Felimare pinna

Scientific classification
- Kingdom: Animalia
- Phylum: Mollusca
- Class: Gastropoda
- Order: Nudibranchia
- Family: Chromodorididae
- Genus: Felimare
- Species: F. pinna
- Binomial name: Felimare pinna (Ortea, 1988)
- Synonyms: Hypselodoris pinna Ortea, 1988 ;

= Felimare pinna =

- Genus: Felimare
- Species: pinna
- Authority: (Ortea, 1988)

Species of gastropod

Felimare pinna is a species of sea slug or dorid nudibranch, a marine gastropod mollusc in the family Chromodorididae. Transferred to the genus Felimare according to the hypothesis that all Atlantic species which were formerly Hypselodoris belong in that genus.

== Distribution ==
This species was described from Baía do Galeão, Maio, Cape Verde with additional specimens from Boavista.

==Description==
Felimare pinna is dark blue with a wide longitudinal white band in the middle of the back. The sides of this band have quadrangular expansions in the form of battlements, alternating with areas of very dark blue colour in which there are conspicuous white spots. The middle white band reaches the rhinophores or penetrates between them and surrounds the gill behind. In the larger specimens, the white band tends to fade and loses its uniform opaque white tone due to the appearance of brownish tones disintegrating it. In front of the rhinophores the mantle is dark blue with elongated white specks. The tail is also blue, with a median stripe of orange colour and little white spots that become smaller towards the foot. The edge of the mantle has a thin orange line above and one below, delimiting a dark blue zone between them.

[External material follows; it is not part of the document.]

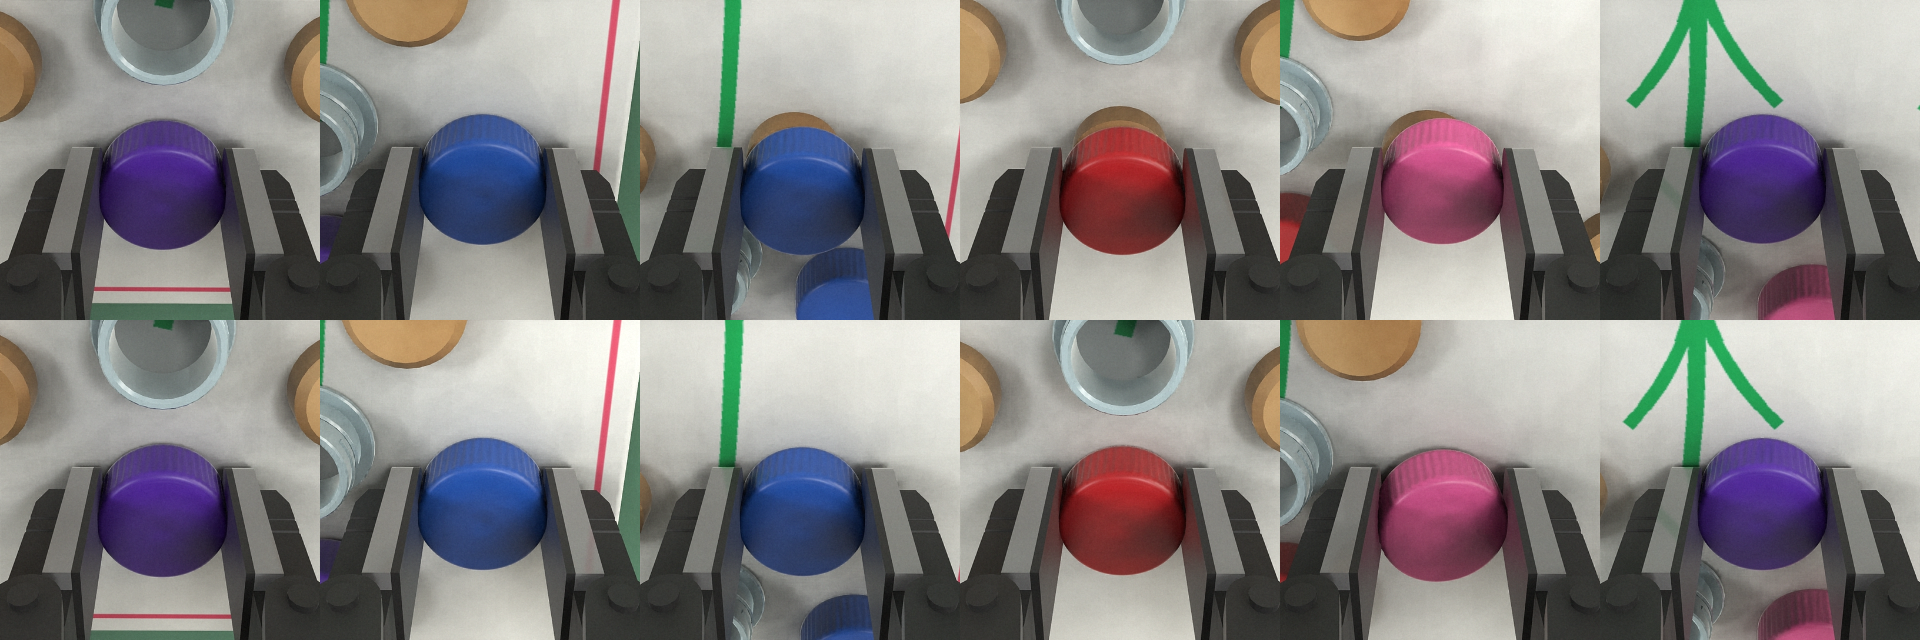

The rhinophores are blue with opaque white spots in the lower two thirds and uniformly white in the upper third, whilst the gill leaves have the lower third blue and the rest white. The rachis is also white. In the smallest animal studied (2 mm) there were 5 gill leaves and in the largest (25 mm) 10 leaves. After the gill the mantle narrows. The hyponotum is dark blue with white spots on the upper part and yellowish-white spots near the foot; in larger individuals there is always a greater abundance of yellow spots. At the genital opening there is always a series of large spots and numerous small spots underneath it. In the older and larger specimens, the dark blue of the mantle takes on a brownish hue.